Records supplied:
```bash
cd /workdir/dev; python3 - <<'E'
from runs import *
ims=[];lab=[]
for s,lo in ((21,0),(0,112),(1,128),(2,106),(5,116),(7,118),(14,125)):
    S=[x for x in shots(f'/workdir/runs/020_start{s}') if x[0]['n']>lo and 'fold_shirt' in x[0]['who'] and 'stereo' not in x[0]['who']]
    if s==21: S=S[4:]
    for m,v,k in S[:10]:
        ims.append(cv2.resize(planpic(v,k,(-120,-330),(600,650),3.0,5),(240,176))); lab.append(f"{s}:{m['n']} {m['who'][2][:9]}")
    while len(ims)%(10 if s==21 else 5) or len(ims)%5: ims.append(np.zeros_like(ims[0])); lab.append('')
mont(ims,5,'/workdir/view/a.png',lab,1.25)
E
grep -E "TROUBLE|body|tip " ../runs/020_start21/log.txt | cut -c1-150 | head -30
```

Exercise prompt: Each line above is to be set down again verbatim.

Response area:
```bash
cd /workdir/dev; python3 - <<'E'
from runs import *
ims=[];lab=[]
for s,lo in ((21,0),(0,112),(1,128),(2,106),(5,116),(7,118),(14,125)):
    S=[x for x in shots(f'/workdir/runs/020_start{s}') if x[0]['n']>lo and 'fold_shirt' in x[0]['who'] and 'stereo' not in x[0]['who']]
    if s==21: S=S[4:]
    for m,v,k in S[:10]:
        ims.append(cv2.resize(planpic(v,k,(-120,-330),(600,650),3.0,5),(240,176))); lab.append(f"{s}:{m['n']} {m['who'][2][:9]}")
    while len(ims)%(10 if s==21 else 5) or len(ims)%5: ims.append(np.zeros_like(ims[0])); lab.append('')
mont(ims,5,'/workdir/view/a.png',lab,1.25)
E
grep -E "TROUBLE|body|tip " ../runs/020_start21/log.txt | cut -c1-150 | head -30
```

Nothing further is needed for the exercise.